Ade: That means I’m growing old, you insensitive sonofabitch.
Inner Child: And tell me again, why should I care?
Ade: Um, because you’re part of my subconscious?
Inner Child: And?
Ade: I knew it, you couldn’t care less if I’m on the road to growing old. I’ll go find somebody to talk to.
Inner Child: Wait, wait. You’re growing old?
Ade: Apparently, yes. Y’see, we humans have something called a BODY. A body, which parts of the ego -like you- do not have, ages. And therefore, when the body ages, stuff happens, like an aching back, a thinning hairline, an expanding belly and an inability to sustain an erection for more than three seconds. And oh yeah, white hair.
Inner Child: You mean… you can’t keep your birdie stiff for more than three seconds?
Ade: NO! I didn’t mean me, I meant–
Inner Child: But you just said–
Ade: My point is, I’m growing white hair and I feel old.
Inner Child: But what about your bird?
Ade: Let’s not talk about THAT, okay?
Inner Child: Why not?
Ade: Let’s just talk about something else okay?
Inner Child: Okay. Like what?
Ade: Like my white hair and the prospect of aging. Man, I’m only 24. This shouldn’t happen to me.
Inner Child: 24? You’re old. Also, I can keep my birdie stiff for more than 3 seconds. I win!
Ade: I… uh… nice to know. Can we stop making references to erectile dysfunction please?
Inner Child: LOLz you said “erectile dysfunction”.
Ade: What the fuck is wrong with you, kid?

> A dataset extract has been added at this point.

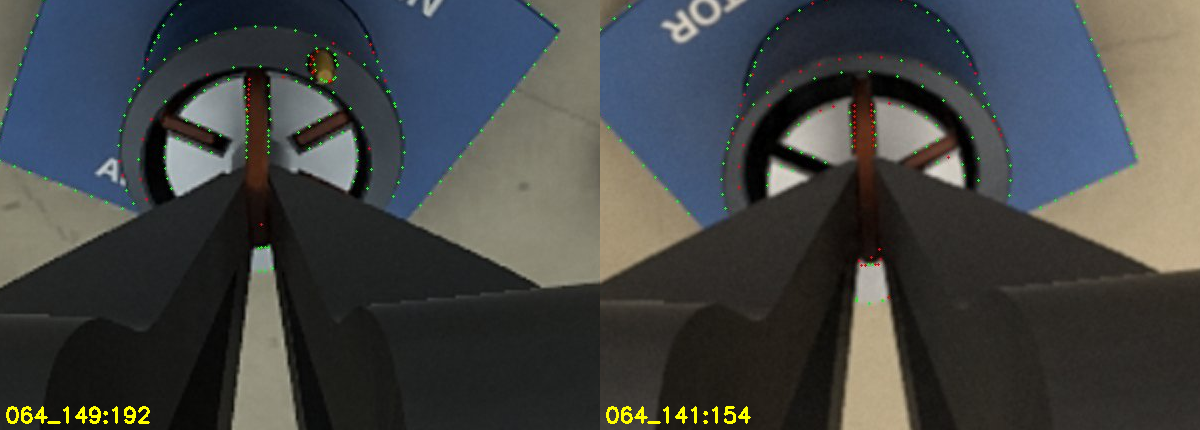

Inner Child: LOLz erectile dysfunction!
Ade: …
Inner Child: E-rec-tile Dys-func-tion! LOLz!
Ade: Somehow, I fail to understand the fascination.
Inner Child: LOLz what part of erectile dysfunction do you not find funny?
Ade: Wait, let me think about it. Maybe it’s the part where I do not have it.
Inner Child: But you’ll get it someday! HAHAHAHAHAHAHA!
Ade: Whatever.
Inner Child: Why did the chicken cross the road?
Ade: …
Inner Child: BECAUSE OF… ERECTILE DYSFUNCTION! WAHAHAHAHAHAHAHAHAHA!
Ade: Um. That joke did not make any sense, y’see.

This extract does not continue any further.